Menanggapi eksepsi penasehat hukum atas dakwaan dugaan gratifikasi dan pencucian uang (TPPU) dalam pengadaan tanah Proyek Bendungan di Kabupaten Tapin,
apalagi dengan kesepakatan para terdakwa dengan sejumlah saksi, JPU menyatakan bahwa hal tersebut sudah masuk ke pokok perkara.
Diketahui, dalam eksepsinya salah satu terdakwa, Sugiannor yang merupakan Kepala Desa Pepitak Jaya melalui kuasa hukumnya Fauzi Rahmi SH mengatakan, dakwaan tersebut simpang siur.
Karena menurut mereka dalam kasus ini sudah ada kesepakatan antara terdakwa dan saksi untuk mengurus semua administrasi jual beli tanah untuk bendungan. Sehingga dapat dikatakan bahwa kasus ini hanyalah masalah perdata.
“Kami menganggap ini hanya perkara perdata, karena sudah ada kesepakatan antara saksi dan terdakwa. Mereka minta diurus administrasi dengan kesepakatan uang hasil penjualan dibagi dua. Jadi dimana tindak pidana korupsinya. , ujar Rahmi Fauzi.
Menanggapi hal tersebut, JPU Dwi Kurnianto SH mengatakan,
Kesepakatan antara para terdakwa dan saksi telah memasuki pokok perkara, sehingga perlu dibuktikan di depan pengadilan
“Nanti akan kami buktikan di persidangan,” kata Dwi dalam sidang lanjutan di Pengadilan Tipikor, Senin (26/6).
Sedangkan terkait dengan pelaksanaan kewenangan negara atau pegawai negeri sipil yang disalahgunakan oleh salah satu terdakwa, Akhmad Rizaldi, menurut JPU masuk dalam ranah hukum pidana. Hal itu sebagaimana diatur dalam pasal 35 ayat (2) Undang-Undang Nomor 40 Tahun 2009 tentang Pengadilan Tindak Pidana Korupsi.
Sehingga penyelesaian perkara dilakukan oleh pengadilan tindak pidana korupsi
“Oleh karena itu kami meminta majelis hakim untuk tidak mempertimbangkan pengecualian dari penasehat hukum dan mengesampingkannya,” katanya.
Alasan JPU, eksepsi itu tidak mendasar dan tidak memenuhi ketentuan sebagaimana diatur dalam Pasal 156 ayat (1) KUHAP.
Menanggapi hal tersebut, Ketua Majelis Hakim yang diketuai Suwandi SH mengatakan akan memutuskan pembacaan sela pekan depan.
Diketahui, ketiga terdakwa Sugiannor, Ahmad Ruzaldi, dan Herman disebut secara bersama-sama memotong 50 persen dari lima korban yang mendapat ganti rugi pembebasan lahan untuk pembangunan bendungan.

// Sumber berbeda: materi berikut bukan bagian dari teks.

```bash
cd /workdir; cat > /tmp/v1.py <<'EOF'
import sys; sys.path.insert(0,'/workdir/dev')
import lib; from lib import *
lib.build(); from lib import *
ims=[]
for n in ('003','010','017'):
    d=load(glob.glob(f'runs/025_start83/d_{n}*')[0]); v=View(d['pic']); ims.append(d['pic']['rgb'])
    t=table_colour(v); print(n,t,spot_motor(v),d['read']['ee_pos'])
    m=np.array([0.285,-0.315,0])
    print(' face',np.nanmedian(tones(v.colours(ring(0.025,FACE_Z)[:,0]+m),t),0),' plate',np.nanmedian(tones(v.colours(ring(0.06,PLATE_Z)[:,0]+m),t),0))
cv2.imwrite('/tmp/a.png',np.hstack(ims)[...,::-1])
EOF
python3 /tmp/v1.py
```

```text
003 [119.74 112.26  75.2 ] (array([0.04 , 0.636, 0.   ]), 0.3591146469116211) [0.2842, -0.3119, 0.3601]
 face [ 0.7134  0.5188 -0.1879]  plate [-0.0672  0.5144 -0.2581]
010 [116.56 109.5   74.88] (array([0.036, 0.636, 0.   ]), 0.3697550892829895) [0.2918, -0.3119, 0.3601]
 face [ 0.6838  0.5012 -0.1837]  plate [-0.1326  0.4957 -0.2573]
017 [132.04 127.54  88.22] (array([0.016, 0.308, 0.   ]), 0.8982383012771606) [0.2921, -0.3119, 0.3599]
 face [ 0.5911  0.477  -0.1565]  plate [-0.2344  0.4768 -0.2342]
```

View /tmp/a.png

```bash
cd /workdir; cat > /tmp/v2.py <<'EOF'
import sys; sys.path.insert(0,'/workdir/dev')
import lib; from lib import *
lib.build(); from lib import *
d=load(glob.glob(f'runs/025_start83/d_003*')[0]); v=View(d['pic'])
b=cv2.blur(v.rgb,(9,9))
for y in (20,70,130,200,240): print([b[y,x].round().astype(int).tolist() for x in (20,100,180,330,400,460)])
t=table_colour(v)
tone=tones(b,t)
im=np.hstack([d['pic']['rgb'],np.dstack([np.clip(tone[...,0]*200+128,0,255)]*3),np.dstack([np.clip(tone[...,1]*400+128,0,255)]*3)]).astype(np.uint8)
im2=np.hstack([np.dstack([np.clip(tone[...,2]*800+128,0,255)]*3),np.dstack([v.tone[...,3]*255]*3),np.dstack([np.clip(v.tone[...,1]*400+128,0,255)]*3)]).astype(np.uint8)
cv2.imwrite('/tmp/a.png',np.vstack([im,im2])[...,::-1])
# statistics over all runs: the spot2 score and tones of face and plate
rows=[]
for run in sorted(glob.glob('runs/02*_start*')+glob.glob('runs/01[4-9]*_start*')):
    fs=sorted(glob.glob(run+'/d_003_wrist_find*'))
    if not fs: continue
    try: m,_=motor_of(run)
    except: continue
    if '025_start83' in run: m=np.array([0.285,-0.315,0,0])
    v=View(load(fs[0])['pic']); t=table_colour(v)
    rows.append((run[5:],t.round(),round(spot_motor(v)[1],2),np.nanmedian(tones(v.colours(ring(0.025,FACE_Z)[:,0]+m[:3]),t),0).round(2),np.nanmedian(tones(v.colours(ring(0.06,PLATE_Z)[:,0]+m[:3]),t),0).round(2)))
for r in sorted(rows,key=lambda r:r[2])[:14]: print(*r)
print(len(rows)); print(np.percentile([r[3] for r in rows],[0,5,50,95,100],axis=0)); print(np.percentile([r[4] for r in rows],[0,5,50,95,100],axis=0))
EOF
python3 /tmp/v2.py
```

Pada umumnya korban dari kelima penerima uang santunan tersebut karena dokumen-dokumen yang tidak lengkap dan ketiga terdakwa melakukan pengurusan yang lengkap.
Sebenarnya Jaksa Penuntut Umum mengatakan bahwa kelima korban tidak mau memberikan uang yang diminta, namun karena surat tanah yang dimilikinya kurang, maka terpaksa diberikan.
JPU mendakwa ketiga terdakwa dengan pasal berlapis yakni pasal 12 huruf e UU RI Nomor 31 Tahun 1999 sebagaimana telah diubah dengan UU RI Nomor 20 Tahun 2001 tentang Pemberantasan Tindak Pidana Korupsi juncto Pasal 55 ayat 1 ke-1 Kode kriminal.
Kedua pasal 11 UU RI Nomor 31 Tahun 1999 sebagaimana telah diubah dengan UU RI Nomor 20 Tahun 2001 Tentang Pemberantasan Tindak Pidana Korupsi juncto Pasal 55 Ayat 1 1 KUHP.
Adapun pelanggaran terkait pencucian uang, JPU pertama menetapkan Pasal 3 UU RI No 8 Tahun 2012 tentang Tindak Pidana Pencucian Uang dan kedua Pasal 4 UU RI No 8 Tahun 2012 tentang Tindak Pidana Pencucian Uang.
Khusus untuk terdakwa Herman karena merupakan orang pribadi, maka dikenakan Pasal 3 pasal 1 dan 2 pasal 5 UU RI No 8 Tahun 2012 tentang Tindak Pidana Pencucian Uang.
Seperti diketahui, bendungan yang menghabiskan anggaran hingga Rp 1 triliun itu merupakan proyek tahun jamak antara 2015 hingga 2020. Dalam kasus ini, 20 orang telah dijadikan saksi dan diperiksa. Mulai dari pemilik tanah, kepala desa, hingga mantan kepala BPN Tapin.